XII. Nucleinsäuretreffen der Deutschen Nucleinsäuregemeinschaft e.V. (DNG) in Hamburg
13. Oktober 2025, von Chris Meier

Foto: Elmar Surin
Zum zwölften Mal trafen sich Professoren, Post-docs und Doktoranden aus dem Themengebiet „Nucleinsäurechemie“ zum Nucleinsäuretreffen der Deutschen Nucleinsäurechemiegemeinschaft e.V. (DNG) in Hamburg. Das Treffen wurde von Chris Meier, Universität Hamburg organisiert und fand am Fachbereich Chemie statt. Die alle zwei Jahre stattfindende Veranstaltung bietet allen Kollegen aus dem Arbeitsgebiet Nucleinsäurechemie aber auch aus der Nucleosid- und Nucleotid-Chemie ein Forum zum wissenschaftlichen Austausch. Die Veranstaltung wurde durchgehend auf Englisch durchgeführt. Für das Treffen am 18. und 19. September gab es insgesamt 105 Anmeldungen darunter auch Vertreter von Firmen, die in diesem Gebiet tätig sich. Zum Programm gehörten insgesamt 12 Vorträge von eingeladenen Referentinnen und Referenten (Juniorprofessuren bis W3-Professoren) von jeweils 35 Minuten Länge sowie insgesamt 5 flash-talks von Doktoranden präsentiert, die aus den eingesendeten Posterabstracts ausgewählt wurden. Zudem gab es zwei Postersessions mit insgesamt 46 Posterbeiträgen. Insgesamt deckten die Beiträge ein breites thematisches Spektrum von therapeutischen Oligonucleotiden, Nanostrukturen und Nucleotiden bis zur intrazellulären Visualisierung von gelabelten Oligonucleotiden ab.
Darüber hinaus zeichnet die DNG im Rahmen dieser Treffen regelmäßig eine herausragende Kollegin oder einen Kollegen für ihre bzw. seine langjährigen, herausragenden wissenschaftlichen Beiträge mit dem DNG-Award aus. In diesem Jahr wurde diese Ehre Herrn Prof. Dr. Piet Herdewijn von der Katholischen Universität Leuven, Rega-Institut, in Belgien zuteil. In seinem Festvortrag berichtete er über neuartige, antiviral-aktive Nucleosid-Analoga und Nucleinsäuren sowie deren synthetische, Genetik sowie Duplex Geometrie.

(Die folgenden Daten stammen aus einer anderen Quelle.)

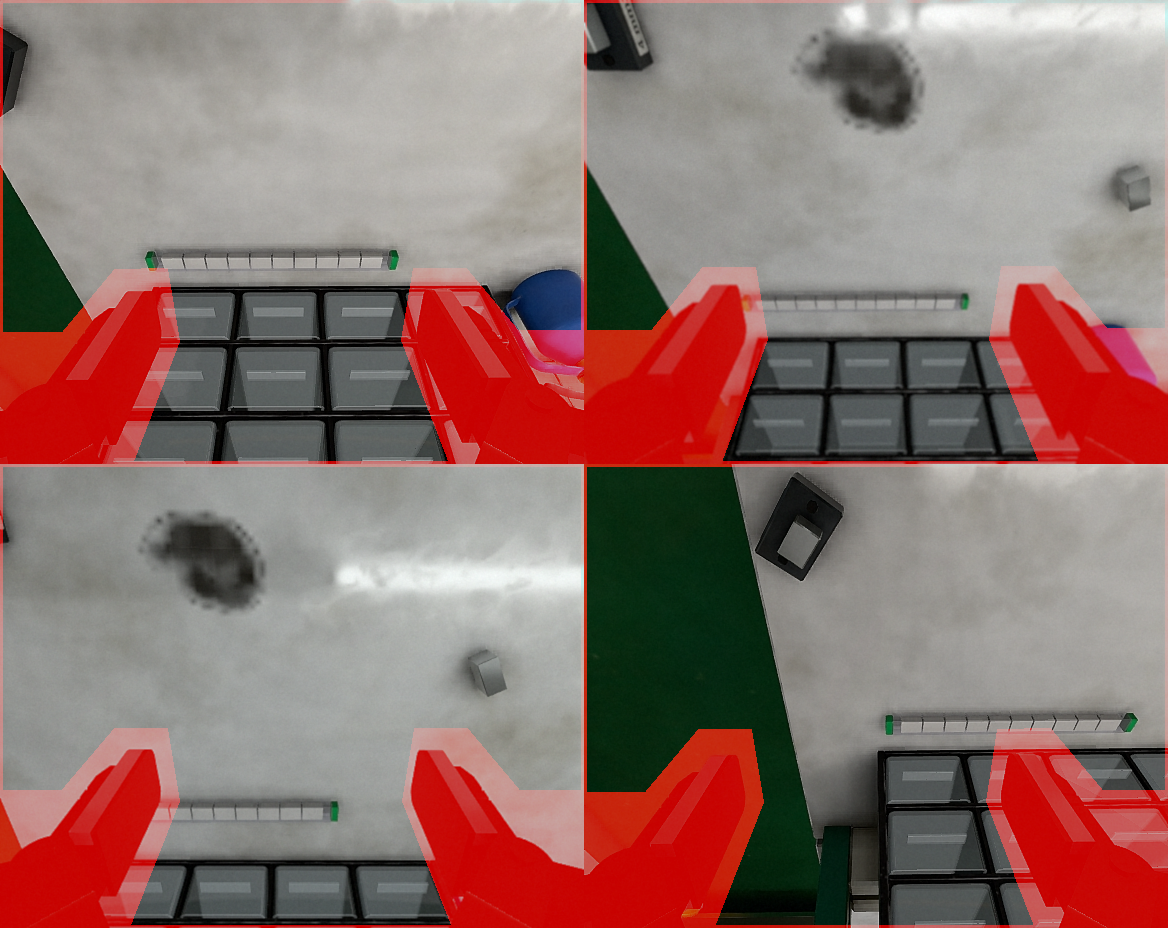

Als eingeladene Vortragende waren beteiligt: Claudia Höbartner, Univ. Würzburg (Alkyltransferase-Ribozyme), Katrin Paeschke, Univ. Bonn (G-Quadruplexe), Christian Ducho, Univ. Saarbrücken (Nucleosid-Antibiotika), Stefan Vogel, Univ. Southern Denmark, Odense (Biomembranen und OligonucleotideTransport), Achim Wagenknecht, KIT (zelluläres Labeling von DNA und RNA), Evgeny Kataev, Uni. Erlangen (Nucleobasen-selektive Erkennung), Daniel Summerer, TU Dortmund (Epigenetische DNA Modifikationen), Andrea Rentmeister, LMU München (cap-RNAs – Licht-aktivierte mRNA Translation), Daria Berdnikva, Uni. Siegen (RNA-Binder auf Indigold-Basis), Clemens Richert, Univ. Stuttgart (Präbiotische Chemie mit RNA und Aminosäuren) sowie Andreas Brunschweiger, Univ. Würzburg (DNA-encoded Chemie in organischen Solventien).
Abgeschlossen wurde das Programm durch die Vergabe von insgesamt drei Poster-Awards an Doktoranden. Die Auswahl der prämierten Poster erfolgte durch alle Teilnehmer per Umfrage.
Neben dem Fachprogramm fand am Abend des 18. ein Dinner auf dem Martin-Luther-King-Platz statt. Leider zeigte sich das Hamburger Wetter an diesem Abend nur von der besten Seite: Es regnete in Strömen!
Da das Treffen für die Teilnehmer kostenfrei war, möchte ich mich hier bei der großzügigen finanziellen Unterstützung der Firmen Bachem, Jena Bioscience, Opst, 1998! Hongene, BioLog, Altona Diagnostik sowie der GDCh bedanken.